Solar Ricardo

Solar Ricardo

Wednesday, July 3, 2013

It's that time of the year- Dumpster-Diver Gardening!!

from ObMag#1...


We began dumpster-diver gardening sometime in the early 90's, when we came across a vendor at the Brooklyn Terminal Market tossing flats of slightly wilted bedding plants into the trash. Neither Wildgirl nor I were strangers to dumpster diving (a proud trash-picking tradition that is now fashionably know as "Freeganism"), and W.G. immediately hatched a plan for me to distract the shop owner by buying a bag of peat moss while she filled the trunk of her '74 Valiant with rescued greenery. "It wasn't so much about wanting the plants," she recalls- "It was about the waste. It was about the disposable society."

Fast-forward 10 years. We no longer live in New York. We have a small organic farm, and grow a lot of our own stuff. On a blistering July afternoon in Coralville, Iowa, I noticed one of the seasonal garden centers set up in a grocery store parking lot was breaking down for the season and again, they were dumpster-izing flat after flat of sad, leggy, brown and bolting tomato plants, squash, peppers, herbs, and flowers. A lot of the higher-priced organic and heirloom stuff was left behind. I took as much as the old Subaru GL would hold. What I have discovered in the last few years that throughout the Midwest (indeed, much of the country), is that huge numbers of plants get dumped, given away or sold for next to nothing sometime in the last part of June to first week of July. If timed properly, a pickup truck can be filled with blueberry bushes, roses, prairie plants, perennials, and lots and lots of vegetable plants for less than twenty bucks- often for nothing more than the price of gas. If you are a non-driver and really hard-core, you can do it with a cargo bike, shopping cart, hand truck, wheelbarrow or travois. The keys to success are timing, speed, and a modicum of stealth. Despite the fact that the stuff is being jettisoned, employees, particularly middle managers, can tend to flex-out on people who want their trash. In most cases, though, if you time your arrival properly, the peons who got exiled to the sweltering parking lot to haul the stuff to the dumpster are more than happy to have you lighten their load.

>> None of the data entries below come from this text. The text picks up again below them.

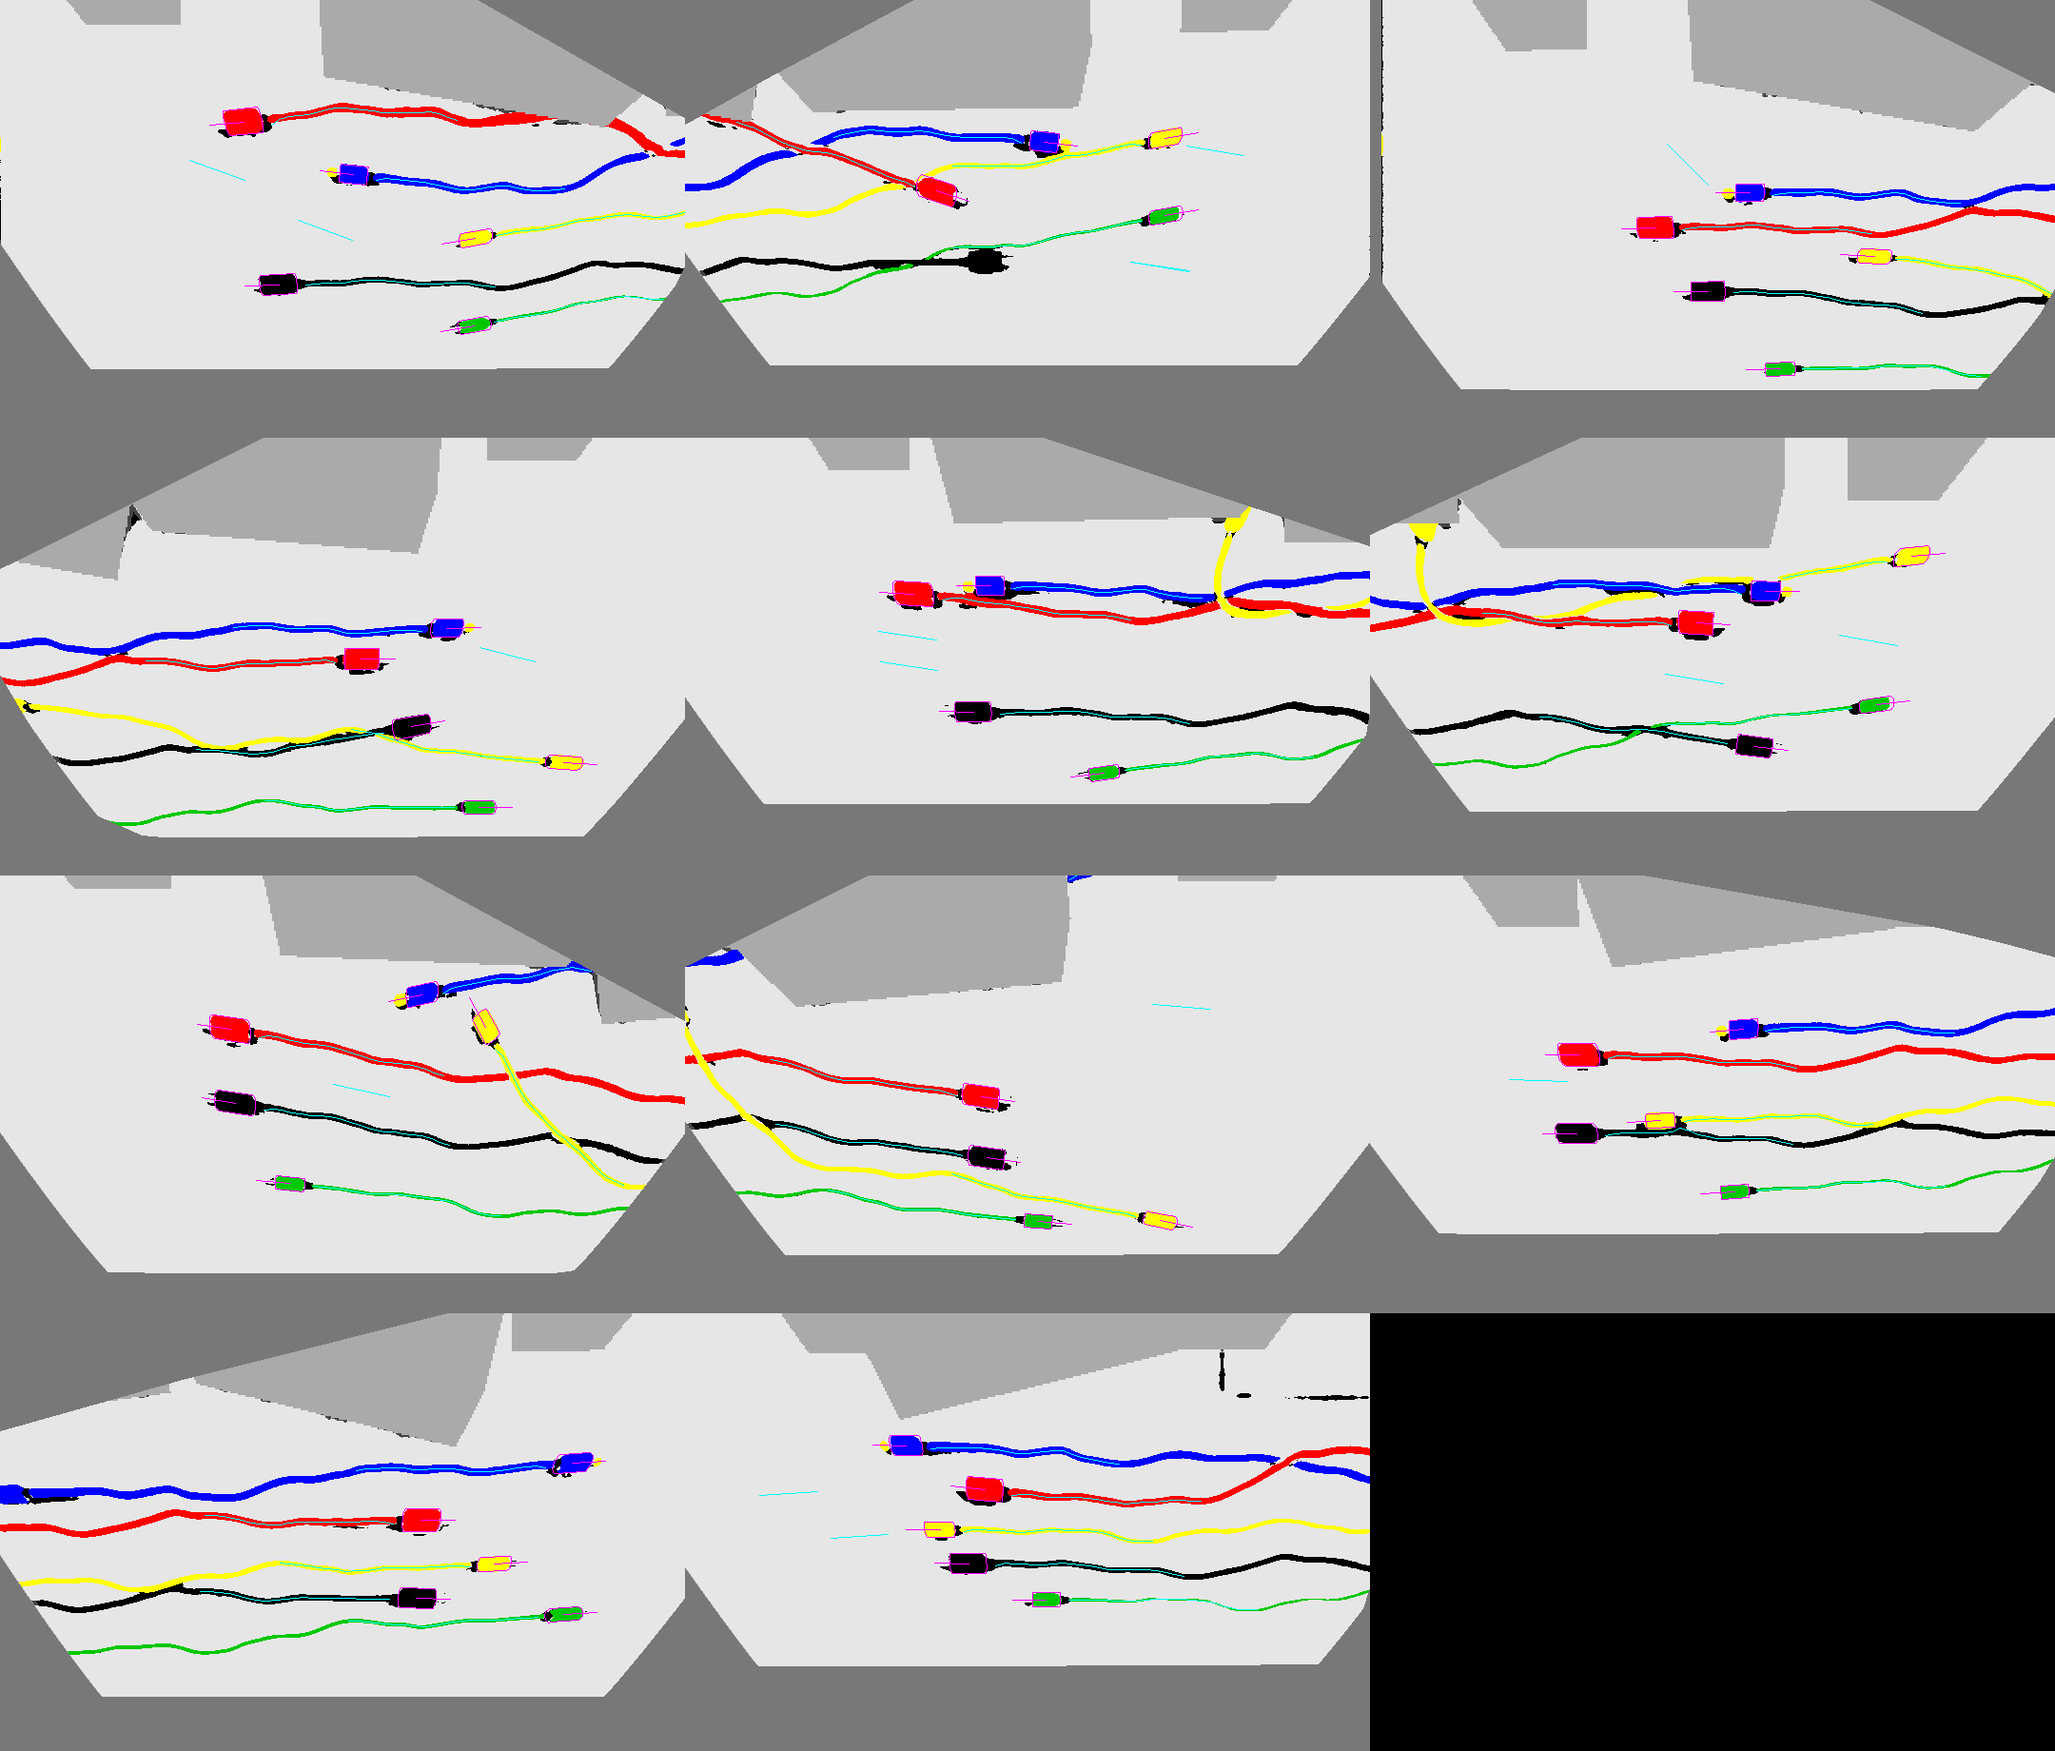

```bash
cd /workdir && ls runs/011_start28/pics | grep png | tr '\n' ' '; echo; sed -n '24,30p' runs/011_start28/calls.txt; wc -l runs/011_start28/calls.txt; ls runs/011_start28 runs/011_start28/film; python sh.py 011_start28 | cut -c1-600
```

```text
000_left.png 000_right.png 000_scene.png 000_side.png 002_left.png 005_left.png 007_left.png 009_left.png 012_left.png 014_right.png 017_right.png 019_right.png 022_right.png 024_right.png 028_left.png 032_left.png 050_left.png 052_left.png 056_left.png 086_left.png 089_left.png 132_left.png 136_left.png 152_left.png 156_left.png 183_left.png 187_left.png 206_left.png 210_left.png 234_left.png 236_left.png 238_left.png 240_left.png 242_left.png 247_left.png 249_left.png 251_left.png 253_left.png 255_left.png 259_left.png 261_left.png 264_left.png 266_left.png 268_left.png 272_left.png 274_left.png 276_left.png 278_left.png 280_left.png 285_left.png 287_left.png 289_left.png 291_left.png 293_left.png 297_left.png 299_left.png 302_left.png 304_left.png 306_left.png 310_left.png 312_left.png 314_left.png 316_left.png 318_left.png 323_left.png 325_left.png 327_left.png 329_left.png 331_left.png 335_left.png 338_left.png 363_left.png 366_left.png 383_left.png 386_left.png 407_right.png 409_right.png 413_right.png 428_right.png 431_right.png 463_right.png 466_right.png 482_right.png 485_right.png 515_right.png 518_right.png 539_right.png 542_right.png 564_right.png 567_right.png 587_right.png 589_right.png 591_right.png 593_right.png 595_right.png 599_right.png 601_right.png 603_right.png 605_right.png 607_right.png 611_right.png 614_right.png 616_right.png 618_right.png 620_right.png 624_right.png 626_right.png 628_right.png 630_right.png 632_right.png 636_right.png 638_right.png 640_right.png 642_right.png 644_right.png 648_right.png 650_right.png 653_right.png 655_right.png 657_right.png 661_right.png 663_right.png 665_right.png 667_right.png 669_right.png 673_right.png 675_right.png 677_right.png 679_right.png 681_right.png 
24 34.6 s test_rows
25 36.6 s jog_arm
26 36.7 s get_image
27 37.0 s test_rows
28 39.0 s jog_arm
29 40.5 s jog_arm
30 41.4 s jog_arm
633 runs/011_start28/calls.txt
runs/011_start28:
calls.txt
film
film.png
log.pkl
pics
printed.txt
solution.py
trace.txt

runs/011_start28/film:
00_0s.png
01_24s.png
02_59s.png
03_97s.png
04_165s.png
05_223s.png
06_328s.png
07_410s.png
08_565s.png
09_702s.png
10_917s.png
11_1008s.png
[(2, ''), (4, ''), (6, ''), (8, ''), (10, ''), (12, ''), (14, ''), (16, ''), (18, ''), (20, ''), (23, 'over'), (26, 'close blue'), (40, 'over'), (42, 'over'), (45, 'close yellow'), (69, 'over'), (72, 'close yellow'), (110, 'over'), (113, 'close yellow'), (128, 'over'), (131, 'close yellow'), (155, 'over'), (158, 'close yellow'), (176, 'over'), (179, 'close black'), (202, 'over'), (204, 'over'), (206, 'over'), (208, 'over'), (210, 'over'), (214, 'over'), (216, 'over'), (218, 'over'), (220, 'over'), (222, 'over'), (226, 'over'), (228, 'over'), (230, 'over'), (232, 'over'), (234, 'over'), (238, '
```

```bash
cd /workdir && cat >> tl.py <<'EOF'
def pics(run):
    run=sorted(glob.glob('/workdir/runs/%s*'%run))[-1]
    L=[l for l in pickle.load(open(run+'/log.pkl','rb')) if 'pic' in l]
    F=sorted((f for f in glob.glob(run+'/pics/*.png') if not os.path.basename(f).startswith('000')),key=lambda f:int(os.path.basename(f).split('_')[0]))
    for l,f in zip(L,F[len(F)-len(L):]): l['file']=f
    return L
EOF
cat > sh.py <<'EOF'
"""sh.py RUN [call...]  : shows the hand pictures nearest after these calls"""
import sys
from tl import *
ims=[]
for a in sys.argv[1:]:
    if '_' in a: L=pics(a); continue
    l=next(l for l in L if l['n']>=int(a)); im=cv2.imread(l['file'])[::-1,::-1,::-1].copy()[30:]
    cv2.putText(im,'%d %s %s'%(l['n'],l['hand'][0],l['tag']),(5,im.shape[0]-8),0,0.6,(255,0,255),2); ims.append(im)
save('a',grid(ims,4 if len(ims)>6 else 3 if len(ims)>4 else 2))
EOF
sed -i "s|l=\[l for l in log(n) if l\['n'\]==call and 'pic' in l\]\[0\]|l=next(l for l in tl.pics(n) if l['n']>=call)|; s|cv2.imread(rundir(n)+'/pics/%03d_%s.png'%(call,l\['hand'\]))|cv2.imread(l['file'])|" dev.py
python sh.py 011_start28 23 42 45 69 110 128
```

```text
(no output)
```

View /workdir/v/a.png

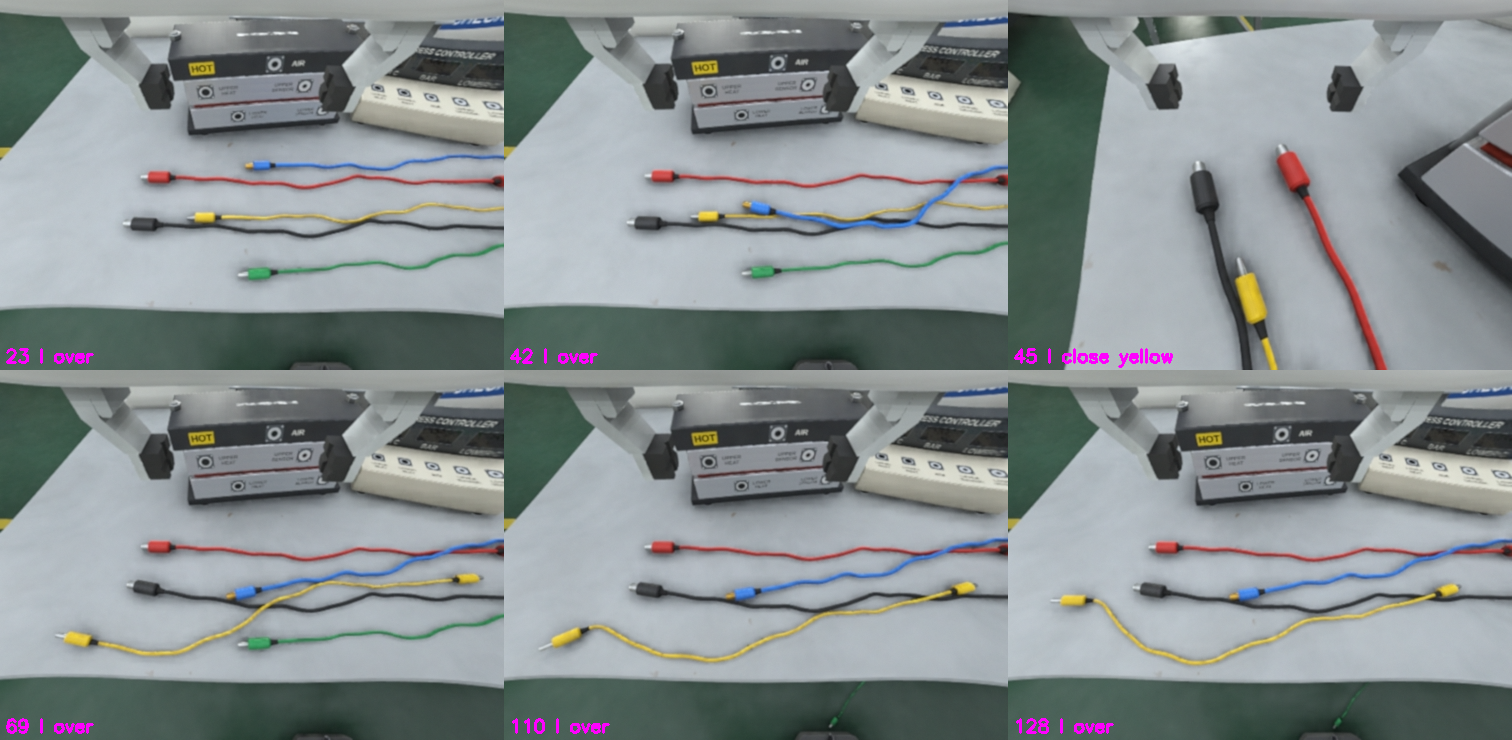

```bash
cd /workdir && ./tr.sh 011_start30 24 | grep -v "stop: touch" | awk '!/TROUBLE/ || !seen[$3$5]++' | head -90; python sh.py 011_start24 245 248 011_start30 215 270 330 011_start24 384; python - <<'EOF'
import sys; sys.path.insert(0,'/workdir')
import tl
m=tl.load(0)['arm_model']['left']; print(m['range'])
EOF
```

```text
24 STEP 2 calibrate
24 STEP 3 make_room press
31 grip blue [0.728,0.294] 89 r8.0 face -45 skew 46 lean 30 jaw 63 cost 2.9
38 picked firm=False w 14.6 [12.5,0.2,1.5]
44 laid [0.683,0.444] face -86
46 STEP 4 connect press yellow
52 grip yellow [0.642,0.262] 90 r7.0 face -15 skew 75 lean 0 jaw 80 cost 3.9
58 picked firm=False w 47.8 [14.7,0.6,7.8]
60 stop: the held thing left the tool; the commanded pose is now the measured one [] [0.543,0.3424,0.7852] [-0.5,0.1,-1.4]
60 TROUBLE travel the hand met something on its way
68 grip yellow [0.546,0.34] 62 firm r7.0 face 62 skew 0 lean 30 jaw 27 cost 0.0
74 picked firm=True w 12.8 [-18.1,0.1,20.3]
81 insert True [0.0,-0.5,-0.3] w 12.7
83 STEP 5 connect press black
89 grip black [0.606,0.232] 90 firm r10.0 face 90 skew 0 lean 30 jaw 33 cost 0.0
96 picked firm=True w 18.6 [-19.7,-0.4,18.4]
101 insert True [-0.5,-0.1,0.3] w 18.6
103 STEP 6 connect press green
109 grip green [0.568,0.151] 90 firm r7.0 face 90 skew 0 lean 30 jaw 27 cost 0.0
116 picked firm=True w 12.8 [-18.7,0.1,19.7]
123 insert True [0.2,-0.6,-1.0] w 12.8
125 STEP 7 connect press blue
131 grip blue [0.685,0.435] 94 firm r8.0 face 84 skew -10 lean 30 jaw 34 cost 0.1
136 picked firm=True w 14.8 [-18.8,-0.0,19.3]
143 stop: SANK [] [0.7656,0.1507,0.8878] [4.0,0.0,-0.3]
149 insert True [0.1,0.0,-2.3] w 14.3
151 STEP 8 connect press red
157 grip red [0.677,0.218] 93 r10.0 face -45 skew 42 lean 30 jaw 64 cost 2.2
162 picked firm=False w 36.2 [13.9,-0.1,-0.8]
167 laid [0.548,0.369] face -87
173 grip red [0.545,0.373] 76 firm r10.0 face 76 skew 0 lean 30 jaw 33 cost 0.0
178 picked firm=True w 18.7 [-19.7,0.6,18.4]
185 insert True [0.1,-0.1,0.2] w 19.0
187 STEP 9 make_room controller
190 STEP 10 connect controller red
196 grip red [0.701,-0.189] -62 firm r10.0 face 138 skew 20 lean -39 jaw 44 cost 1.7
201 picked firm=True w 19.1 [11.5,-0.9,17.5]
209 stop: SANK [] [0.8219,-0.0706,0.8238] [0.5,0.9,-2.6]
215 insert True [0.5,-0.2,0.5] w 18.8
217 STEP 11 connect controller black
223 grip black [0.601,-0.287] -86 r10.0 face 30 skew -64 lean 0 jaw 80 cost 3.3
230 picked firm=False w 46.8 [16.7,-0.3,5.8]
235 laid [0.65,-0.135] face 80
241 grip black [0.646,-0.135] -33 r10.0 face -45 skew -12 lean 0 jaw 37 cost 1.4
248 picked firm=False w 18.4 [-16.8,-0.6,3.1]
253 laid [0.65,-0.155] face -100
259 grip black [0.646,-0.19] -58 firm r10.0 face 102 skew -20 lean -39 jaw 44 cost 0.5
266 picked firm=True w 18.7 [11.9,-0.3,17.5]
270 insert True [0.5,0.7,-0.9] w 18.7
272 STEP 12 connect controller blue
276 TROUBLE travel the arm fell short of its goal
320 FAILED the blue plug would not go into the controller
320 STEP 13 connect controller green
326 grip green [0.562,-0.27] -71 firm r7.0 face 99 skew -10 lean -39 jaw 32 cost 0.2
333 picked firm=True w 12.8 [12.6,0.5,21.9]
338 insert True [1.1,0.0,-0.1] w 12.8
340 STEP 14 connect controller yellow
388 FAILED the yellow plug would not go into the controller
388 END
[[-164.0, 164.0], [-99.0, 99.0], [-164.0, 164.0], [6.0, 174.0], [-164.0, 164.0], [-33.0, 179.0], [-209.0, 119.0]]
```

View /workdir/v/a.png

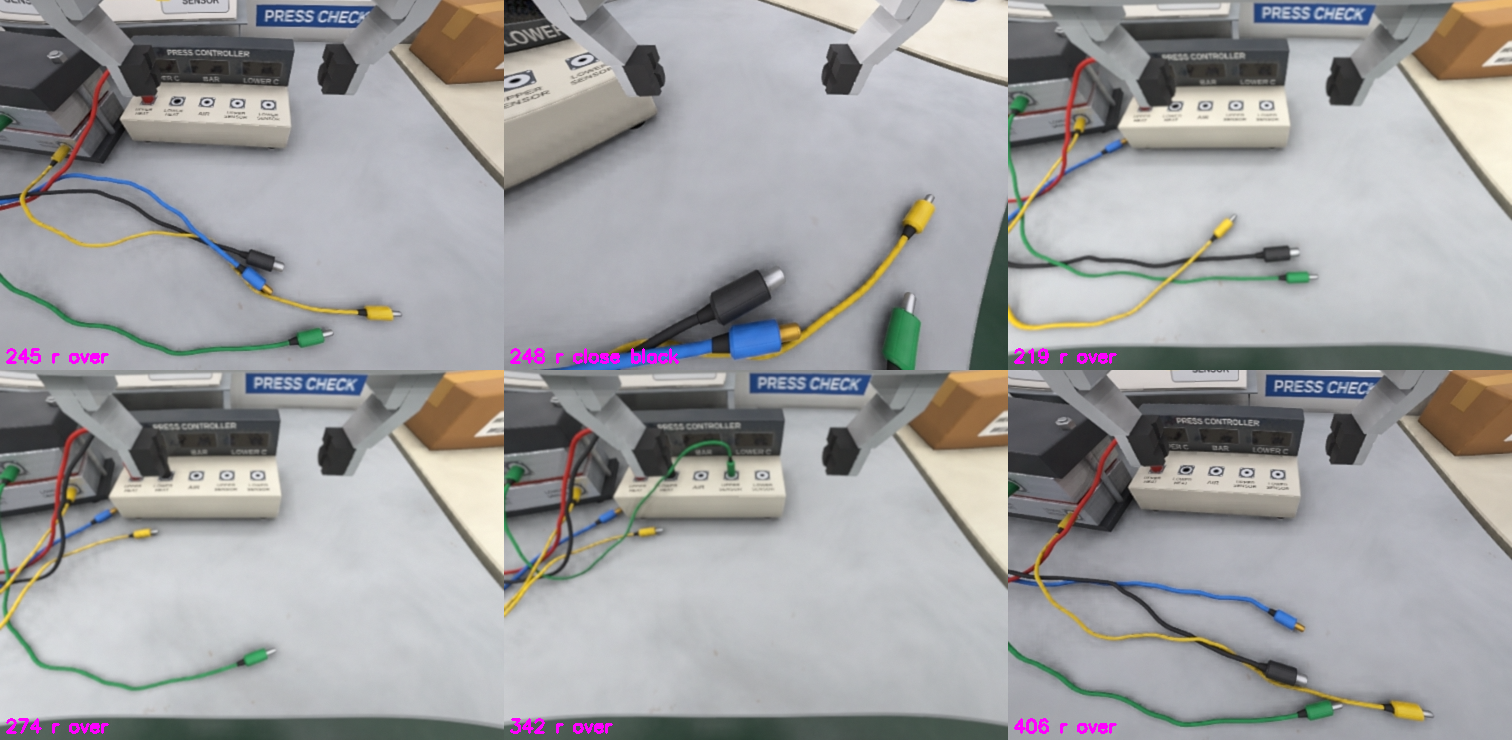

A lot of people like to get their gardens in early and planting in July just seems contrary to the American puritan work-ethic. What kind of deadbeat plants a garden in July? This is one of those great situations where being lazy pays off. Your neighbor the foodie-nazi paid 25 bucks for a few Green Zebra tomato plants - you are hauling in a dozen of them for free. If you absolutely must put something in early, you can start the season by tossing some brassica or greens seeds around, just to feel like you are doing something, and you will get some fresh greens to eat after the long winter. By July, your crop of mustard greens, radishes, lettuce or spinach has bolted, you have collected the seed for next year and turned the rest under, and you are ready for the flood of refugee plants.